Lucy thought she might quite like a glass of red wine and some conversation with this stranger, who already seemed more interesting than most men she knew. Besides, she was broke and starving. “Why not?” she asked with a wide smile that enchanted.
And that’s how she first met Ahmet Ghulbian. A month ago.
ANGIE
I was lying on my back, looking at something round, greenish, encircled in tarnished brass. The green undulated against glass. A porthole! I was on a boat, but not the grand yacht from before. Then how did I come to be here?
My mind struggled to find the memory, my head ached with a kind of violent throb that would not stop. I lifted a hand to my head, an act that seemed to have its own momentum, with no connection to my brain. My hand did not find the expected hair. I felt only a wrapping which I realized must be bandages. Panic lit through me, my hand shook as it fell back onto the sheet that covered me from neck to toes.

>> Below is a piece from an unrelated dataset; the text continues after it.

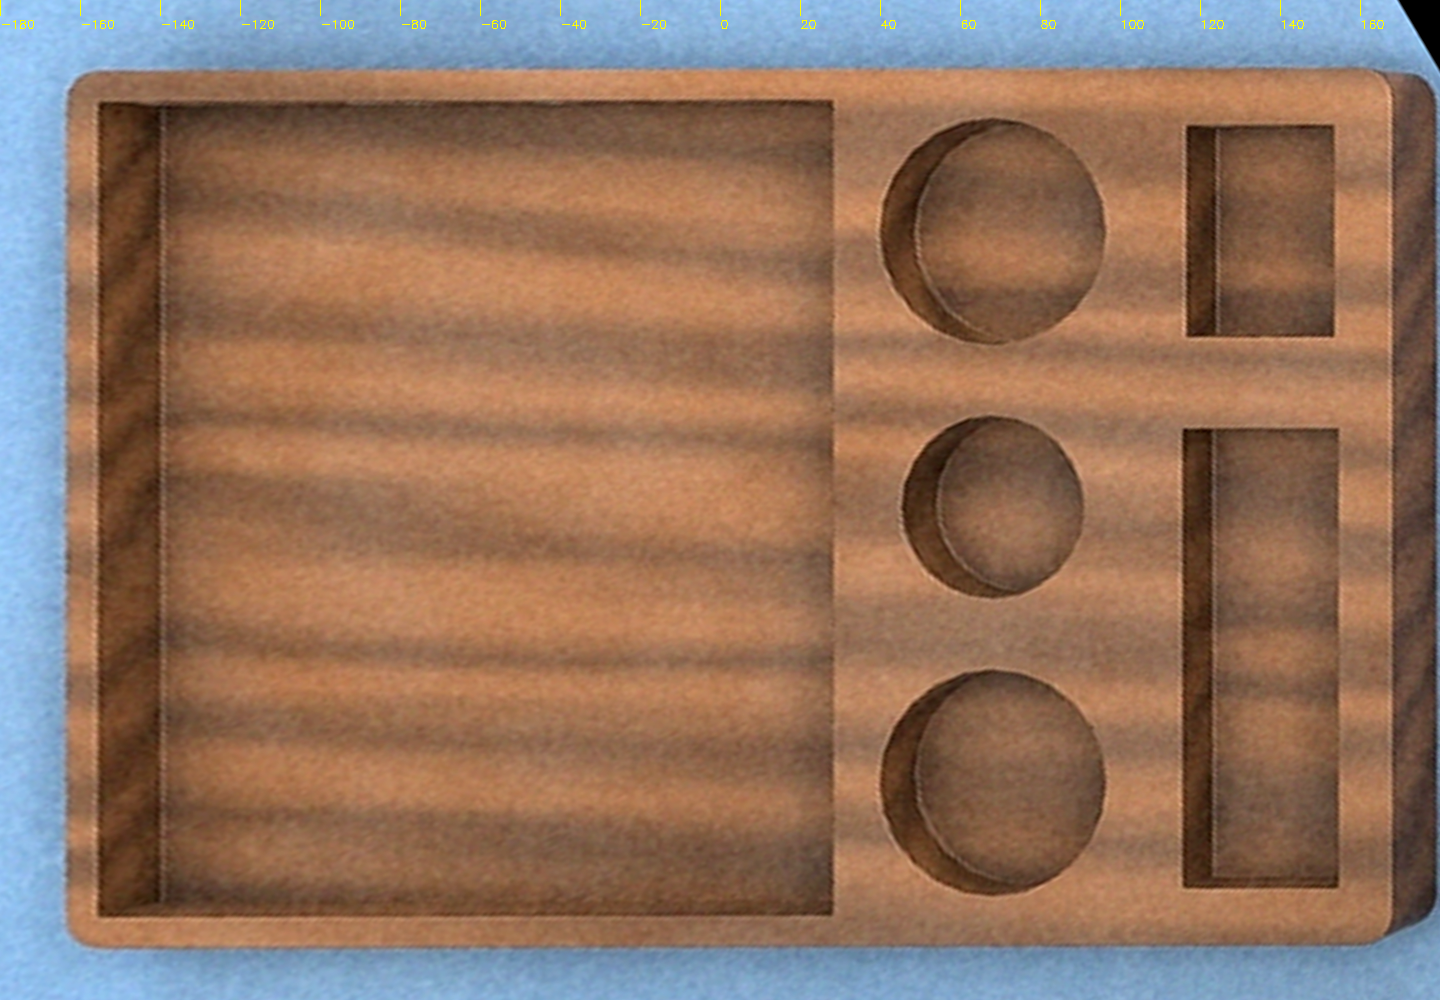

I heard a rasping sound, realized it came from my chest, my own lungs, seeking air the way a drowning person might. Oh God, I had drowned. I saw myself again, sinking deeper, from azure to green, to darkness. Had I not died? Had there been a savior?
“She’s coming round,” I heard a man say. A deep voice with an accent. Greek, perhaps? I could not tell. Afraid, I kept my eyes firmly shut. I did not want to see him, knew he would not want me to be able to recognize him. Not a killer like that.
Then, “She’s young, same age as one of my own daughters. How could this happen to her?”
My brain clicked in. This man had a daughter. He was concerned about me. He was not the one who’d tried to kill me. I kept my eyes shut though, just in case I was wrong. I wondered why someone would want to kill me. I was unimportant, a nonentity, simply a young woman trying to earn a living that matched her expectations and, like most, barely succeeding.
My throat was parched, my lips dry. I put out my tongue and licked.
“See!” the man crowed triumphantly. “She is not drowned.”
Suddenly, remembering, I wished I was.
* * *
The man looking at her, Apollo Zacharias, realized he was stuck with a severely wounded, half-drowned woman. His three shirtless crew members stood staring down at her, wrapped like a mummy in blue towels, red hair clogged with blood. Zacharias observed that it had stopped flowing. He knew this happened when a person died. No more heartbeat to push the blood through the veins, keep the arteries working. He had never longed for anyone to bleed before.
Theos.
He was tempted to throw her back in. Get rid of her—
the body
he meant, because he was certain now she was dead and there was no way he was going to be responsible for a dead body. But then she blinked again.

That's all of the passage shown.